My bedroom door opened further and the guy, who looked way too young to be a pro ball player, stood there gaping at me. I considered asking him what in the hell he thought he was doing. You didn’t just open someone’s bedroom door when you were a visitor in their home. For all he knew, I could’ve been in here tugging one out.

“You’re staring,” I pointed out. He clenched his eyes tightly and a flush creeped up his face.

“Sorry… I didn’t mean… I wasn’t…” he fumbled, then muttered something under his breath. Seeing as he was in my personal space, I refused to feel bad for checking him out. It was obvious he spent hours working out every day. My dick stirred as I wondered what those solid legs would feel like wrapped around my waist. Or how it’d feel to have him holding me with those solid arms while he pounded into me.

“Wow, and I thought I was shit at social situations. You okay?” I stared at him, waiting for him to say something. Anything. I was pretty sure he hadn’t even blinked as he gaped at me.

He swallowed hard and nodded. “Yeah, I needed a break.”

“I can understand needing downtime,” I commiserated. “That’s one of the benefits of having a pile of homework while we’re down here. If you want, you’re welcome to chill in here,” I told him, pointing toward a television and PS4 sitting in the corner. “I’m Cody, by the way.”

“Nick,” he returned. He toed off his shoes and flopped into the beanbag chair in front of the TV. “Do you want me to keep the sound turned down?”

“No need. I’m used to trying to work with distractions.”
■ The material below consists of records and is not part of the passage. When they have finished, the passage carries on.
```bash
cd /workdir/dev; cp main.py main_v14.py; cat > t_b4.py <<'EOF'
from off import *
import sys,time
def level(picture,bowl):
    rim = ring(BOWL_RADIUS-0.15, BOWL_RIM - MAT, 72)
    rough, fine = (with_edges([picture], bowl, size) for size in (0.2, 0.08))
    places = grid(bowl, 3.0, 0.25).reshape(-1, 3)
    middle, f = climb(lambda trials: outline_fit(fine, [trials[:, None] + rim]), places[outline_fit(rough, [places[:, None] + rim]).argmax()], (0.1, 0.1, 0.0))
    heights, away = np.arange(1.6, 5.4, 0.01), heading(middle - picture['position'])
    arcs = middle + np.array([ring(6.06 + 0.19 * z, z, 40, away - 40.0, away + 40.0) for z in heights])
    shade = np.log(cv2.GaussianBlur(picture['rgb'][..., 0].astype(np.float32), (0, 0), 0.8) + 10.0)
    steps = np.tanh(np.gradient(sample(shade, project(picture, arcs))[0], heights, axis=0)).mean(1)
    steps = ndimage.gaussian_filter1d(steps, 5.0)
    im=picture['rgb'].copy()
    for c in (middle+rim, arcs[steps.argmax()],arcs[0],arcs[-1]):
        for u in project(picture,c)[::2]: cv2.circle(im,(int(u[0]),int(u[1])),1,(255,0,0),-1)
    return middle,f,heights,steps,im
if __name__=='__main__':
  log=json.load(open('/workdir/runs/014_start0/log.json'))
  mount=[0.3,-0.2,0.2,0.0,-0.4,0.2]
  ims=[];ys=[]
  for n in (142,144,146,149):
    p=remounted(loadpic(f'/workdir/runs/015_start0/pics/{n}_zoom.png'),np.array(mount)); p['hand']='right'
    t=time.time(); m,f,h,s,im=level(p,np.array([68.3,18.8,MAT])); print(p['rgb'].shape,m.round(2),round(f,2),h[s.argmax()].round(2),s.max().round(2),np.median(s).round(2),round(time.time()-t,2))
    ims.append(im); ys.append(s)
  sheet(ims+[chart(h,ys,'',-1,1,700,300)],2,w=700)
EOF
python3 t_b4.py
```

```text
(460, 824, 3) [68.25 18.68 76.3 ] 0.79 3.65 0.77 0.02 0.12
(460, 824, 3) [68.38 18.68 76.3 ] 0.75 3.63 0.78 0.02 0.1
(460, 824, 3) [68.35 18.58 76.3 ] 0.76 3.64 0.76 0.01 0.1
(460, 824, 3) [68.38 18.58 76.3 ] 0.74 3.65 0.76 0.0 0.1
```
As if to prove my point, I ended the conversation by turning my attention back to the books in my lap. I tried to ignore him as he rummaged through the duffel bag I’d shoved my games into before we flew down here. Bryce tried getting me to leave them behind, telling me there wouldn’t be time for hiding out in my room playing games, but I’d insisted. Now, I was glad I had. Nick decided on
Diablo
and I tried to focus on my paper. Concentrating proved impossible, because Nick seriously sucked at the game. After the fourth time he died, I closed my books and picked up the second controller.

“Jump out for a minute,” I told him. He pursed his lips and glared at me as though I’d admitted how painful it was to watch him trying to get through the easy levels alone. “I’m going to be here for two weeks. There’s no reason I have to get everything done tonight.”

Plus, given the choice between researching a term paper on the US Government’s conversion of the economy to war production in World War II and spending time with the hottest guy I’d seen in a long time, he’d win. Hands down.